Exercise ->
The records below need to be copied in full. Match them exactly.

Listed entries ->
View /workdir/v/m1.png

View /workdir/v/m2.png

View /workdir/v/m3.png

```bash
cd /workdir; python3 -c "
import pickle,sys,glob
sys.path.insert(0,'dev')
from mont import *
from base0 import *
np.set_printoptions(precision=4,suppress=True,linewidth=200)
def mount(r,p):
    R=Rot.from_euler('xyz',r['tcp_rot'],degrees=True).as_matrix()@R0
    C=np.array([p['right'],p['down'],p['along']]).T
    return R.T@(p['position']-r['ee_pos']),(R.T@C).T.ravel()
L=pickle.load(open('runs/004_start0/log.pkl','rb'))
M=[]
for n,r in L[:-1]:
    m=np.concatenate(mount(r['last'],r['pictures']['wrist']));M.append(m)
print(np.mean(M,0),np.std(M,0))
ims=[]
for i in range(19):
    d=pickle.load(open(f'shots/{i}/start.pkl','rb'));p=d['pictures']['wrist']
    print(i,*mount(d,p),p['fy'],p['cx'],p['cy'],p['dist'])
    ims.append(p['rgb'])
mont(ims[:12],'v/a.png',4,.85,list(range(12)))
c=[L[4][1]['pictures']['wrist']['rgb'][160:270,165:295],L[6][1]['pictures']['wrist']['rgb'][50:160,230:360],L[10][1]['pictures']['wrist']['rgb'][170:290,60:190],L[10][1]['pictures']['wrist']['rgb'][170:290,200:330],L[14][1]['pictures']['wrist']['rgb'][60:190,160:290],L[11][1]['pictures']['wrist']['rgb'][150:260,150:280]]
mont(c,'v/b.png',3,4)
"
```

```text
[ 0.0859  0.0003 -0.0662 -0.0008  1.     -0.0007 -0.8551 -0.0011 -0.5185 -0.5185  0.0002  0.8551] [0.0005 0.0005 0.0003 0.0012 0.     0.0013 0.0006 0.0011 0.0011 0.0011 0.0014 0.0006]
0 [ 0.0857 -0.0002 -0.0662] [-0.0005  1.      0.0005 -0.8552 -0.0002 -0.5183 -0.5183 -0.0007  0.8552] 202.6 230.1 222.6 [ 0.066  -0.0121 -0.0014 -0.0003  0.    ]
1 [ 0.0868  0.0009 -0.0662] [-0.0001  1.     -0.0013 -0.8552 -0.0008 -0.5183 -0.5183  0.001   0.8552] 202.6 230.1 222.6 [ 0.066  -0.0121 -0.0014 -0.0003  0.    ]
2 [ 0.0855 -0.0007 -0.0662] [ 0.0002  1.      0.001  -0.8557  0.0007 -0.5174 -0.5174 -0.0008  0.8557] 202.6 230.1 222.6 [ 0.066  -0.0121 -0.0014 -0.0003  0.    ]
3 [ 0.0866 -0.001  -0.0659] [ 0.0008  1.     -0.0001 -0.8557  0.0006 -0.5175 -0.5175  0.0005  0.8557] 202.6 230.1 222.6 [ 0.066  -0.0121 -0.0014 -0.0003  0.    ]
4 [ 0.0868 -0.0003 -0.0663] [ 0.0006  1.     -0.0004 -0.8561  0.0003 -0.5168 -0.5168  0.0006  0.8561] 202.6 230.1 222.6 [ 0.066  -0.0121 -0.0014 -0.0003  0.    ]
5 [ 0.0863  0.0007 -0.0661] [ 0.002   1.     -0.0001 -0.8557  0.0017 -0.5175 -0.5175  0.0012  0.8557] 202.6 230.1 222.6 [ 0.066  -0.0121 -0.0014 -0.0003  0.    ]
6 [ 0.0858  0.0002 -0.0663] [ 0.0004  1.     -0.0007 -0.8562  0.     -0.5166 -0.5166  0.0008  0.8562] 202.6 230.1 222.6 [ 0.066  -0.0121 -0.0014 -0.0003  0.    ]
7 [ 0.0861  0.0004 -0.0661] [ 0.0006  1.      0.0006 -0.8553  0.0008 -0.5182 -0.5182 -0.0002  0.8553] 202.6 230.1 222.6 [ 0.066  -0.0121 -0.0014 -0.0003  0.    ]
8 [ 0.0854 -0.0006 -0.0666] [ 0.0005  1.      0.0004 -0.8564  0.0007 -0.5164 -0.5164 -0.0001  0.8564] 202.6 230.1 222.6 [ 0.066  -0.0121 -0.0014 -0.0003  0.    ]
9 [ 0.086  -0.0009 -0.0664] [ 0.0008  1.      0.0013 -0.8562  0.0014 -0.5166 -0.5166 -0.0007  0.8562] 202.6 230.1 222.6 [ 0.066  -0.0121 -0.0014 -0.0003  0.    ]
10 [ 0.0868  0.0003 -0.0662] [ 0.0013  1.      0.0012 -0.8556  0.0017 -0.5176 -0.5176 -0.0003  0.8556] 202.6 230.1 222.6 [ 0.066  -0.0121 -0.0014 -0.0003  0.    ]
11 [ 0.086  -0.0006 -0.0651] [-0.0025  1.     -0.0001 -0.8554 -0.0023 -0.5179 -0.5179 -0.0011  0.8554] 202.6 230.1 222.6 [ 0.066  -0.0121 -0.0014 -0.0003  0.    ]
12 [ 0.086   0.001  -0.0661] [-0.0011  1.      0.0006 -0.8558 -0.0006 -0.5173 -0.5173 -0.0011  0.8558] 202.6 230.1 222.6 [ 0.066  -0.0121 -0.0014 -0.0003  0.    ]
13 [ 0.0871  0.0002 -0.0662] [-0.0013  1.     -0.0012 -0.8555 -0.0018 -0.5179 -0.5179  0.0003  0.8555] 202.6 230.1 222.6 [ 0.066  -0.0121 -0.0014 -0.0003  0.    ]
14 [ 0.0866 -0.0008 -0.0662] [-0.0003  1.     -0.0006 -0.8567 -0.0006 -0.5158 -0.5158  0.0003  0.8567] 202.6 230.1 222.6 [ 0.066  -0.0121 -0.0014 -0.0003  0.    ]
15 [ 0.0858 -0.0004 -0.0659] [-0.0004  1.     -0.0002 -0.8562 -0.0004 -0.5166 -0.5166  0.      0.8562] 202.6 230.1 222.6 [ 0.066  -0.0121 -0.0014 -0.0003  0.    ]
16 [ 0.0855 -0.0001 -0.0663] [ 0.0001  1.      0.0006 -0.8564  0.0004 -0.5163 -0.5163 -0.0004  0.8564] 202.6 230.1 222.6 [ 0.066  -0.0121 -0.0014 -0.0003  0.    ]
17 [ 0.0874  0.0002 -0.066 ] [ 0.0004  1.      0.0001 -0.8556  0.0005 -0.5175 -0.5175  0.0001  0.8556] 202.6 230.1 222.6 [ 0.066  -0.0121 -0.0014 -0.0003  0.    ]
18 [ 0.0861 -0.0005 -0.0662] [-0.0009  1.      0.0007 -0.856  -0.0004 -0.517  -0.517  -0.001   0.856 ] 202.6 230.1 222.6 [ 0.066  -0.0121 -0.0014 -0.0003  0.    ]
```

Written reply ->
View /workdir/v/m1.png

View /workdir/v/m2.png

View /workdir/v/m3.png

```bash
cd /workdir; python3 -c "
import pickle,sys,glob
sys.path.insert(0,'dev')
from mont import *
from base0 import *
np.set_printoptions(precision=4,suppress=True,linewidth=200)
def mount(r,p):
    R=Rot.from_euler('xyz',r['tcp_rot'],degrees=True).as_matrix()@R0
    C=np.array([p['right'],p['down'],p['along']]).T
    return R.T@(p['position']-r['ee_pos']),(R.T@C).T.ravel()
L=pickle.load(open('runs/004_start0/log.pkl','rb'))
M=[]
for n,r in L[:-1]:
    m=np.concatenate(mount(r['last'],r['pictures']['wrist']));M.append(m)
print(np.mean(M,0),np.std(M,0))
ims=[]
for i in range(19):
    d=pickle.load(open(f'shots/{i}/start.pkl','rb'));p=d['pictures']['wrist']
    print(i,*mount(d,p),p['fy'],p['cx'],p['cy'],p['dist'])
    ims.append(p['rgb'])
mont(ims[:12],'v/a.png',4,.85,list(range(12)))
c=[L[4][1]['pictures']['wrist']['rgb'][160:270,165:295],L[6][1]['pictures']['wrist']['rgb'][50:160,230:360],L[10][1]['pictures']['wrist']['rgb'][170:290,60:190],L[10][1]['pictures']['wrist']['rgb'][170:290,200:330],L[14][1]['pictures']['wrist']['rgb'][60:190,160:290],L[11][1]['pictures']['wrist']['rgb'][150:260,150:280]]
mont(c,'v/b.png',3,4)
"
```

```text
[ 0.0859  0.0003 -0.0662 -0.0008  1.     -0.0007 -0.8551 -0.0011 -0.5185 -0.5185  0.0002  0.8551] [0.0005 0.0005 0.0003 0.0012 0.     0.0013 0.0006 0.0011 0.0011 0.0011 0.0014 0.0006]
0 [ 0.0857 -0.0002 -0.0662] [-0.0005  1.      0.0005 -0.8552 -0.0002 -0.5183 -0.5183 -0.0007  0.8552] 202.6 230.1 222.6 [ 0.066  -0.0121 -0.0014 -0.0003  0.    ]
1 [ 0.0868  0.0009 -0.0662] [-0.0001  1.     -0.0013 -0.8552 -0.0008 -0.5183 -0.5183  0.001   0.8552] 202.6 230.1 222.6 [ 0.066  -0.0121 -0.0014 -0.0003  0.    ]
2 [ 0.0855 -0.0007 -0.0662] [ 0.0002  1.      0.001  -0.8557  0.0007 -0.5174 -0.5174 -0.0008  0.8557] 202.6 230.1 222.6 [ 0.066  -0.0121 -0.0014 -0.0003  0.    ]
3 [ 0.0866 -0.001  -0.0659] [ 0.0008  1.     -0.0001 -0.8557  0.0006 -0.5175 -0.5175  0.0005  0.8557] 202.6 230.1 222.6 [ 0.066  -0.0121 -0.0014 -0.0003  0.    ]
4 [ 0.0868 -0.0003 -0.0663] [ 0.0006  1.     -0.0004 -0.8561  0.0003 -0.5168 -0.5168  0.0006  0.8561] 202.6 230.1 222.6 [ 0.066  -0.0121 -0.0014 -0.0003  0.    ]
5 [ 0.0863  0.0007 -0.0661] [ 0.002   1.     -0.0001 -0.8557  0.0017 -0.5175 -0.5175  0.0012  0.8557] 202.6 230.1 222.6 [ 0.066  -0.0121 -0.0014 -0.0003  0.    ]
6 [ 0.0858  0.0002 -0.0663] [ 0.0004  1.     -0.0007 -0.8562  0.     -0.5166 -0.5166  0.0008  0.8562] 202.6 230.1 222.6 [ 0.066  -0.0121 -0.0014 -0.0003  0.    ]
7 [ 0.0861  0.0004 -0.0661] [ 0.0006  1.      0.0006 -0.8553  0.0008 -0.5182 -0.5182 -0.0002  0.8553] 202.6 230.1 222.6 [ 0.066  -0.0121 -0.0014 -0.0003  0.    ]
8 [ 0.0854 -0.0006 -0.0666] [ 0.0005  1.      0.0004 -0.8564  0.0007 -0.5164 -0.5164 -0.0001  0.8564] 202.6 230.1 222.6 [ 0.066  -0.0121 -0.0014 -0.0003  0.    ]
9 [ 0.086  -0.0009 -0.0664] [ 0.0008  1.      0.0013 -0.8562  0.0014 -0.5166 -0.5166 -0.0007  0.8562] 202.6 230.1 222.6 [ 0.066  -0.0121 -0.0014 -0.0003  0.    ]
10 [ 0.0868  0.0003 -0.0662] [ 0.0013  1.      0.0012 -0.8556  0.0017 -0.5176 -0.5176 -0.0003  0.8556] 202.6 230.1 222.6 [ 0.066  -0.0121 -0.0014 -0.0003  0.    ]
11 [ 0.086  -0.0006 -0.0651] [-0.0025  1.     -0.0001 -0.8554 -0.0023 -0.5179 -0.5179 -0.0011  0.8554] 202.6 230.1 222.6 [ 0.066  -0.0121 -0.0014 -0.0003  0.    ]
12 [ 0.086   0.001  -0.0661] [-0.0011  1.      0.0006 -0.8558 -0.0006 -0.5173 -0.5173 -0.0011  0.8558] 202.6 230.1 222.6 [ 0.066  -0.0121 -0.0014 -0.0003  0.    ]
13 [ 0.0871  0.0002 -0.0662] [-0.0013  1.     -0.0012 -0.8555 -0.0018 -0.5179 -0.5179  0.0003  0.8555] 202.6 230.1 222.6 [ 0.066  -0.0121 -0.0014 -0.0003  0.    ]
14 [ 0.0866 -0.0008 -0.0662] [-0.0003  1.     -0.0006 -0.8567 -0.0006 -0.5158 -0.5158  0.0003  0.8567] 202.6 230.1 222.6 [ 0.066  -0.0121 -0.0014 -0.0003  0.    ]
15 [ 0.0858 -0.0004 -0.0659] [-0.0004  1.     -0.0002 -0.8562 -0.0004 -0.5166 -0.5166  0.      0.8562] 202.6 230.1 222.6 [ 0.066  -0.0121 -0.0014 -0.0003  0.    ]
16 [ 0.0855 -0.0001 -0.0663] [ 0.0001  1.      0.0006 -0.8564  0.0004 -0.5163 -0.5163 -0.0004  0.8564] 202.6 230.1 222.6 [ 0.066  -0.0121 -0.0014 -0.0003  0.    ]
17 [ 0.0874  0.0002 -0.066 ] [ 0.0004  1.      0.0001 -0.8556  0.0005 -0.5175 -0.5175  0.0001  0.8556] 202.6 230.1 222.6 [ 0.066  -0.0121 -0.0014 -0.0003  0.    ]
18 [ 0.0861 -0.0005 -0.0662] [-0.0009  1.      0.0007 -0.856  -0.0004 -0.517  -0.517  -0.001   0.856 ] 202.6 230.1 222.6 [ 0.066  -0.0121 -0.0014 -0.0003  0.    ]
```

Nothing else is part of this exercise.